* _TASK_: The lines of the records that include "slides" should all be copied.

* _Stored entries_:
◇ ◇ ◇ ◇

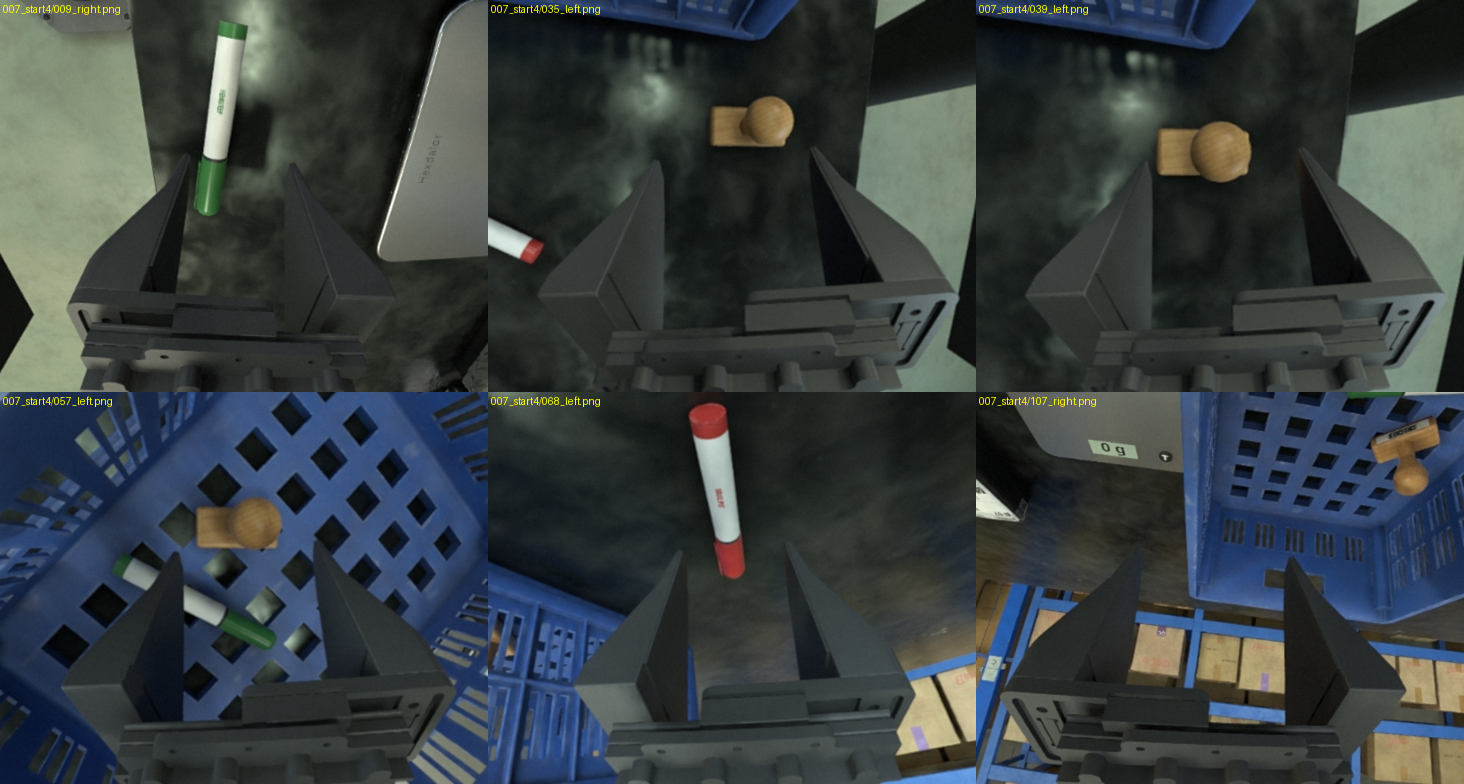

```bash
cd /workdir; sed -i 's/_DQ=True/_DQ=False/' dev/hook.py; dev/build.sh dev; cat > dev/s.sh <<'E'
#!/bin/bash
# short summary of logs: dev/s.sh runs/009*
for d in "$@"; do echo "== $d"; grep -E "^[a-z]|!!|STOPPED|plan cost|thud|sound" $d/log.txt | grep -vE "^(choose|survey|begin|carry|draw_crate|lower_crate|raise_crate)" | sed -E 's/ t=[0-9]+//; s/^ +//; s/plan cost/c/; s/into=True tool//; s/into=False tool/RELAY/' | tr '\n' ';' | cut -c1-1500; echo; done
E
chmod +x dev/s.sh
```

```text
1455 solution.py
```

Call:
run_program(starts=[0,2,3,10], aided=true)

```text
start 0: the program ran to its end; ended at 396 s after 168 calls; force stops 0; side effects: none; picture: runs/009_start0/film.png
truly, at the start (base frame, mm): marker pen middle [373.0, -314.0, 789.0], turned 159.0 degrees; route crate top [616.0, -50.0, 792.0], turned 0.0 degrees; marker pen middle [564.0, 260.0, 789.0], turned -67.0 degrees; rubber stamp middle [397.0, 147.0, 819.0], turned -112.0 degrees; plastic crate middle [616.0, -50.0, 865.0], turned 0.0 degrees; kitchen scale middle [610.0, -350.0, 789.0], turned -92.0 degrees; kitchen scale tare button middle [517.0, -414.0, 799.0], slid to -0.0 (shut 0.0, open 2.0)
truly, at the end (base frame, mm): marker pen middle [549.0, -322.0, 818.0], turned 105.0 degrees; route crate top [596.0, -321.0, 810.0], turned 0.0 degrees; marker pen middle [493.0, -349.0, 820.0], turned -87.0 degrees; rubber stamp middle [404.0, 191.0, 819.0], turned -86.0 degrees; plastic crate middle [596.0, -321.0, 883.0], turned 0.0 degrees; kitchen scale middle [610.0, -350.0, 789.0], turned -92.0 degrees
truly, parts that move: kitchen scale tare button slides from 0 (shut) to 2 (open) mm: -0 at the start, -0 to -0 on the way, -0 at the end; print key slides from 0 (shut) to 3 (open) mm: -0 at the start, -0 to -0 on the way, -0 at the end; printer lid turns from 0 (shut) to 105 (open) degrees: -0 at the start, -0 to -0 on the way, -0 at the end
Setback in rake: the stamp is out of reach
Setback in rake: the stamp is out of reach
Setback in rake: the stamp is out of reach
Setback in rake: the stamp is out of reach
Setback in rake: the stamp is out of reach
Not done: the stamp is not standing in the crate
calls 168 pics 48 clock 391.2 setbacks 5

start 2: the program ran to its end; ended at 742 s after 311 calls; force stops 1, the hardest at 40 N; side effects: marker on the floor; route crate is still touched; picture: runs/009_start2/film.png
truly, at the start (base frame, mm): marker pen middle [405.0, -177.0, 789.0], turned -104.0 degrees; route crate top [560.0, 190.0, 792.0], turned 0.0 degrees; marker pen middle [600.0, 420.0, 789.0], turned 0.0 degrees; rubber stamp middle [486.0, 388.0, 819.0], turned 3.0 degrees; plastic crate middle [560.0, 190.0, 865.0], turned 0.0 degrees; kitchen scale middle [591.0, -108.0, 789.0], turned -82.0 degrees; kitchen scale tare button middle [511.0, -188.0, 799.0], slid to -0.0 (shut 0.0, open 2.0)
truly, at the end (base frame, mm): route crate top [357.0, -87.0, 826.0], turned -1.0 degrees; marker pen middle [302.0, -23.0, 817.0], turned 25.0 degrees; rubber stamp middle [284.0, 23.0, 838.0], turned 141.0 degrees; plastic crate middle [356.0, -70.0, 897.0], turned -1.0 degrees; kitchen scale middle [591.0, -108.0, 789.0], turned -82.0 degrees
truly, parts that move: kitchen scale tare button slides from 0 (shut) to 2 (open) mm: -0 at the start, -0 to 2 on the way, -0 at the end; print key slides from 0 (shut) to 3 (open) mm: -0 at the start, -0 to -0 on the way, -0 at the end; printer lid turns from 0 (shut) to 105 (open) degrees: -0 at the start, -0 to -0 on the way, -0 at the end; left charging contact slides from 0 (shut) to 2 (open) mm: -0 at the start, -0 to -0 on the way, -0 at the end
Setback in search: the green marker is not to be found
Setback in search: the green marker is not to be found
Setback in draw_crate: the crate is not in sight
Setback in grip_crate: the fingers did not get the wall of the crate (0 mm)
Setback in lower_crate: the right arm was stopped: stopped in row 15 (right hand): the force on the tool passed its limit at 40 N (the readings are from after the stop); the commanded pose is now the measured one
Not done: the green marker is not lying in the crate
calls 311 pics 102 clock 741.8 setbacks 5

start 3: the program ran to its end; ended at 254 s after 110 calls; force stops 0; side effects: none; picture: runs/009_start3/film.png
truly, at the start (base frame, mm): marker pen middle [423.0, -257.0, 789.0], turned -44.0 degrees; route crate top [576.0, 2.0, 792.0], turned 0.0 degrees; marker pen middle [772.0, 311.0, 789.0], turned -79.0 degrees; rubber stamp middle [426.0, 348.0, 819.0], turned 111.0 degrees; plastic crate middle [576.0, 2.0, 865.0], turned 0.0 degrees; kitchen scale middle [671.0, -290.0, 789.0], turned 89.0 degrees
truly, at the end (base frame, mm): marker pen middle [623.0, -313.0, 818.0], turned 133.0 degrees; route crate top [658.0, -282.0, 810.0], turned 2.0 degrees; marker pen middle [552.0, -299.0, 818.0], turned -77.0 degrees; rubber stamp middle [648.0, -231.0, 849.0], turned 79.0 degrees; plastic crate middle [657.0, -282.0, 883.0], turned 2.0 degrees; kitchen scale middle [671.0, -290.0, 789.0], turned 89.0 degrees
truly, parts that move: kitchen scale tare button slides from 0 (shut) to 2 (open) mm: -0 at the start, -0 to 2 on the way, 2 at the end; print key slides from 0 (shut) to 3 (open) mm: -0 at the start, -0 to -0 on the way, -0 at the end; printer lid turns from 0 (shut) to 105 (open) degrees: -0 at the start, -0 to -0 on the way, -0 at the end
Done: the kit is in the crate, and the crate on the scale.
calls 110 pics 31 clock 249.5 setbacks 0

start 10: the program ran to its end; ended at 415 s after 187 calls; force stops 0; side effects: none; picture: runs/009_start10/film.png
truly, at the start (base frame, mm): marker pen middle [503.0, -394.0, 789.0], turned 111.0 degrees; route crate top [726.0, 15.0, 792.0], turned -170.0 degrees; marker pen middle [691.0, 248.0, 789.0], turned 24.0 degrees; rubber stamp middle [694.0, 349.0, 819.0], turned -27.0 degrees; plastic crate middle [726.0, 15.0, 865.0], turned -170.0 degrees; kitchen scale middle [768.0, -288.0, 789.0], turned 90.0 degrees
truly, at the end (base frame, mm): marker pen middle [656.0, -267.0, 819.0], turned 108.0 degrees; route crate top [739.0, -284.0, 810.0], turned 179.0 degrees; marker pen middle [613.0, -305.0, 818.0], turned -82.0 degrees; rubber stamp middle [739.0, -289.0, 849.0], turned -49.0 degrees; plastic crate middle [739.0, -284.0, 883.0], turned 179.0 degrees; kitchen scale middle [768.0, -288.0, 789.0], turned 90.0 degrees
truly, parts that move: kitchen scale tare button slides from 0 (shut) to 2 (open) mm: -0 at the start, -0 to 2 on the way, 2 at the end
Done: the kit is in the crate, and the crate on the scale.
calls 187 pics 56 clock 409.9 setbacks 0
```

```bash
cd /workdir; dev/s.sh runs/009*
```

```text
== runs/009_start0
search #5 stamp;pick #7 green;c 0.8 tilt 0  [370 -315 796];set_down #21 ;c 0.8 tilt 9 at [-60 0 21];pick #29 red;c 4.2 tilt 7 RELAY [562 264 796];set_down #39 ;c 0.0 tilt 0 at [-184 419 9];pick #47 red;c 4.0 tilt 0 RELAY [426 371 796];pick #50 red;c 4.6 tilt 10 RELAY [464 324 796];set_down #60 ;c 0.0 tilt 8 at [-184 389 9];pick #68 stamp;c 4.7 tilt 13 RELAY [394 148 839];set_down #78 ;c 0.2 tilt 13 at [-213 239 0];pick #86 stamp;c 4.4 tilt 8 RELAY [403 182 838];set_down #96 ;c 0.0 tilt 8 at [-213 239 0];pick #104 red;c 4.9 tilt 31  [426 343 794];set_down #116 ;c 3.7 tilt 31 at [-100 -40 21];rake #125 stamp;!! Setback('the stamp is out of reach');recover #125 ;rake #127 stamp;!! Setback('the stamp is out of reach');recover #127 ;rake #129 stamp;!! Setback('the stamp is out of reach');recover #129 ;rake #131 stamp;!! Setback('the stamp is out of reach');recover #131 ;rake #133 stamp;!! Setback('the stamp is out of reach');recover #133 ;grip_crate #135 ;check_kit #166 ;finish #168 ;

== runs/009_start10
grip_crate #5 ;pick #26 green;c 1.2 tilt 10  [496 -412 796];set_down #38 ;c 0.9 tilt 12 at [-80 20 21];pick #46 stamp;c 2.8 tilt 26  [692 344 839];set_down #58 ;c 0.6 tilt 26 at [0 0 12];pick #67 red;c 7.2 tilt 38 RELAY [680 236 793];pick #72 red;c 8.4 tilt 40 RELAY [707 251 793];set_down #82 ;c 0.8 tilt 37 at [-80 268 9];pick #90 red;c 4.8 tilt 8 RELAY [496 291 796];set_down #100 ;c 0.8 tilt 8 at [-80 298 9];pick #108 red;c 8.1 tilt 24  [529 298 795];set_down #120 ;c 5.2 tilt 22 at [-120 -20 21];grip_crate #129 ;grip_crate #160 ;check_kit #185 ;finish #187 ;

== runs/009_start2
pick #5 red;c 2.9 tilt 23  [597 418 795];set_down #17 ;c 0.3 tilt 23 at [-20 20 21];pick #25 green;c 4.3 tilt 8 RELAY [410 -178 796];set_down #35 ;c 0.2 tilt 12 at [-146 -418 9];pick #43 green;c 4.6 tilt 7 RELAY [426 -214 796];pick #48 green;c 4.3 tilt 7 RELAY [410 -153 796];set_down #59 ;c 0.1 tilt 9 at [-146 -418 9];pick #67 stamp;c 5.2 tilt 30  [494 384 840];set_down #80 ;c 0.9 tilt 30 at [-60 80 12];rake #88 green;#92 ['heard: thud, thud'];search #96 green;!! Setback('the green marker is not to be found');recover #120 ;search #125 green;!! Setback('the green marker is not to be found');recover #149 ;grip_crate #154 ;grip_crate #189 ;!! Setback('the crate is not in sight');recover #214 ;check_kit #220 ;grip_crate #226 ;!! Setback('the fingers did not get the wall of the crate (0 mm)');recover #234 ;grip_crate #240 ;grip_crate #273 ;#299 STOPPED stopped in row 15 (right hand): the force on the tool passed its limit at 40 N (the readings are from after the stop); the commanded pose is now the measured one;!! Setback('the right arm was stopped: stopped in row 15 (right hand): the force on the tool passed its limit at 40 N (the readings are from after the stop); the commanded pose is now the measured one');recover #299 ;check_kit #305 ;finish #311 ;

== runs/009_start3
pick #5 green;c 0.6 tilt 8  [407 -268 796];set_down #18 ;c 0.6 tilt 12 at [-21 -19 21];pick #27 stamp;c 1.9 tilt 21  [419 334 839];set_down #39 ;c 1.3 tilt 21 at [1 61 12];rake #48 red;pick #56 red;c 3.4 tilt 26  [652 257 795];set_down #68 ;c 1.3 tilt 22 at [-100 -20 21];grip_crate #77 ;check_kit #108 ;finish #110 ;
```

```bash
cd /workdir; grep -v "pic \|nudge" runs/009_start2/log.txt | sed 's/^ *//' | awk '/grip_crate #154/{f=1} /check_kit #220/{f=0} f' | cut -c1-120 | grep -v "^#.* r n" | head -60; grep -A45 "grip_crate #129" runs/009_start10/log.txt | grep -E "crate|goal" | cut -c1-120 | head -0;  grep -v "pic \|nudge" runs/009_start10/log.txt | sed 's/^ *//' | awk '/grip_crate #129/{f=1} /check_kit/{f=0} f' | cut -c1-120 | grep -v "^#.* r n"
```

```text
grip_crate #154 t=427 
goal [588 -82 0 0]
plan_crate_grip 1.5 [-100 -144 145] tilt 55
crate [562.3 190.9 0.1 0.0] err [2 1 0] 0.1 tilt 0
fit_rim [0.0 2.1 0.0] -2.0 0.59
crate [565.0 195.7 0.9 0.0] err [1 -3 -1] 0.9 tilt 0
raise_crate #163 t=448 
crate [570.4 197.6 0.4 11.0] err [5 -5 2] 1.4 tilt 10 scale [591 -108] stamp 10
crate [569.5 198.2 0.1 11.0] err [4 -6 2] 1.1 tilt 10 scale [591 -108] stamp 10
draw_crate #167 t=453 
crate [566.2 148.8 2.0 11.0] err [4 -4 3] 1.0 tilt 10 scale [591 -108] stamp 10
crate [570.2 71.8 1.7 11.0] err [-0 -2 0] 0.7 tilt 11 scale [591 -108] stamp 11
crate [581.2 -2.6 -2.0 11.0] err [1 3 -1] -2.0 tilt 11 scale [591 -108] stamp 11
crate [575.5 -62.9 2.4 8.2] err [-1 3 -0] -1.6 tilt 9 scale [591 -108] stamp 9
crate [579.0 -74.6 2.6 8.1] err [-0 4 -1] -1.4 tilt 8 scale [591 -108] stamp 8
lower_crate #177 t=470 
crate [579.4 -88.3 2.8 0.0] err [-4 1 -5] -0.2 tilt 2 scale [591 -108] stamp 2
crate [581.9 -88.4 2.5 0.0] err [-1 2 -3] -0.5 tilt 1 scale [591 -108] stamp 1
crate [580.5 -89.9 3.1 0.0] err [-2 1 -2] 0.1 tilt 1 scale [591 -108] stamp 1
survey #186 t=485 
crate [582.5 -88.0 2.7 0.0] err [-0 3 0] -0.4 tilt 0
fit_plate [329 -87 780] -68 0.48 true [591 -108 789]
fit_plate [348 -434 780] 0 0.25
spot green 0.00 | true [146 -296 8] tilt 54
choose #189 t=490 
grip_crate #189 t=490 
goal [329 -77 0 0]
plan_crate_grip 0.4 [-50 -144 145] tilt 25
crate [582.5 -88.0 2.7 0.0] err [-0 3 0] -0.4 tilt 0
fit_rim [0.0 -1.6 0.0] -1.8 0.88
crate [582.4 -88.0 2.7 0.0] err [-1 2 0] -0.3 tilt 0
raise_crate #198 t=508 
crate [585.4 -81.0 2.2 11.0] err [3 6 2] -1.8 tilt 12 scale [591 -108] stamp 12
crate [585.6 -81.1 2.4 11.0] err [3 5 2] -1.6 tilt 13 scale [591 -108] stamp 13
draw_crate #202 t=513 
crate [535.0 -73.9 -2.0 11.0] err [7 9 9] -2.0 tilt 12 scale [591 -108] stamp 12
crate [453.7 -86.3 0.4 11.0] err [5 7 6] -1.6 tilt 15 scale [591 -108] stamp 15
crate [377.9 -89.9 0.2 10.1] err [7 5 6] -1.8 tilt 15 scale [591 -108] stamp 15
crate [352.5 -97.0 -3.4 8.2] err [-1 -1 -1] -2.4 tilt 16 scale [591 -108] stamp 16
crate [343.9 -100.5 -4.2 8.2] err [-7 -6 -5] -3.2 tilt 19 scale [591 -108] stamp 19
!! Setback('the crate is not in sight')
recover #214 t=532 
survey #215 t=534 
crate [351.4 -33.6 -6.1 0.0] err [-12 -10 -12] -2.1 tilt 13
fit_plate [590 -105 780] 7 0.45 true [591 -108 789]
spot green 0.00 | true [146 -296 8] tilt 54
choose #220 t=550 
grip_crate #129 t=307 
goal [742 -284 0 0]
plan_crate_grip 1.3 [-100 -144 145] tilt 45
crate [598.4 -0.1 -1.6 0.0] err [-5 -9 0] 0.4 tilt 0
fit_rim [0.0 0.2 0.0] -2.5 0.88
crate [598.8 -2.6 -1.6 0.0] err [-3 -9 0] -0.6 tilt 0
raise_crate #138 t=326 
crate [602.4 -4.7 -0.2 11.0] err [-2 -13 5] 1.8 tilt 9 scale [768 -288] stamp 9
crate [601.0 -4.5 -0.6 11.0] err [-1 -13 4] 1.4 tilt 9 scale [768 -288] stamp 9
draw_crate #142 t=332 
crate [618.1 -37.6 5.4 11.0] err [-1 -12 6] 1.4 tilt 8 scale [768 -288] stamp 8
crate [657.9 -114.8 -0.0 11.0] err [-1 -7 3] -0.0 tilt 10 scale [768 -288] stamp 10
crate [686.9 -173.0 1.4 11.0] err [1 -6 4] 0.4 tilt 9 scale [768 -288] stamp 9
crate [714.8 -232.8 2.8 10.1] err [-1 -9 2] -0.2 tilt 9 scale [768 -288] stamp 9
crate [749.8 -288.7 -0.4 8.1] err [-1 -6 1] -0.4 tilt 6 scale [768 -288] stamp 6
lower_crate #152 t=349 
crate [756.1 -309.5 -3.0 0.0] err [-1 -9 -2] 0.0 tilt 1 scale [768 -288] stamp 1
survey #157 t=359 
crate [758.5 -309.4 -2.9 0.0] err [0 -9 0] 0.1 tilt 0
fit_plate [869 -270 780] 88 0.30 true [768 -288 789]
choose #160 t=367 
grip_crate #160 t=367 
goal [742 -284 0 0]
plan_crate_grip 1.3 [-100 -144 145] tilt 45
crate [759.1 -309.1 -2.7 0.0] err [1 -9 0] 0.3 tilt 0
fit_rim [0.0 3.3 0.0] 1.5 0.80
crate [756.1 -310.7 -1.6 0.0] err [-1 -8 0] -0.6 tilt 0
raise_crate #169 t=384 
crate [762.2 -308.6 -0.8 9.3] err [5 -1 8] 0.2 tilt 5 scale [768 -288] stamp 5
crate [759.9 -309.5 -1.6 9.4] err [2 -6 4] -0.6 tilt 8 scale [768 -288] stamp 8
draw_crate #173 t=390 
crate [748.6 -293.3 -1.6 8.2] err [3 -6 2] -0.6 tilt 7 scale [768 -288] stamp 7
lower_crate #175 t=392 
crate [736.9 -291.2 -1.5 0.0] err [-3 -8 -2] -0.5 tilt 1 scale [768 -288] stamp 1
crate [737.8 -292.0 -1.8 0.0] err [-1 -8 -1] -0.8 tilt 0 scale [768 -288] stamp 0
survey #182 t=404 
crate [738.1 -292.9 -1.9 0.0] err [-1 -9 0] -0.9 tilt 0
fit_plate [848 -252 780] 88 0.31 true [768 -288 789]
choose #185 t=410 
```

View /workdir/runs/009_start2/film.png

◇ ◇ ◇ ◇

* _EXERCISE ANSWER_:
truly, parts that move: kitchen scale tare button slides from 0 (shut) to 2 (open) mm: -0 at the start, -0 to -0 on the way, -0 at the end; print key slides from 0 (shut) to 3 (open) mm: -0 at the start, -0 to -0 on the way, -0 at the end; printer lid turns from 0 (shut) to 105 (open) degrees: -0 at the start, -0 to -0 on the way, -0 at the end
truly, parts that move: kitchen scale tare button slides from 0 (shut) to 2 (open) mm: -0 at the start, -0 to 2 on the way, -0 at the end; print key slides from 0 (shut) to 3 (open) mm: -0 at the start, -0 to -0 on the way, -0 at the end; printer lid turns from 0 (shut) to 105 (open) degrees: -0 at the start, -0 to -0 on the way, -0 at the end; left charging contact slides from 0 (shut) to 2 (open) mm: -0 at the start, -0 to -0 on the way, -0 at the end
truly, parts that move: kitchen scale tare button slides from 0 (shut) to 2 (open) mm: -0 at the start, -0 to 2 on the way, 2 at the end; print key slides from 0 (shut) to 3 (open) mm: -0 at the start, -0 to -0 on the way, -0 at the end; printer lid turns from 0 (shut) to 105 (open) degrees: -0 at the start, -0 to -0 on the way, -0 at the end
truly, parts that move: kitchen scale tare button slides from 0 (shut) to 2 (open) mm: -0 at the start, -0 to 2 on the way, 2 at the end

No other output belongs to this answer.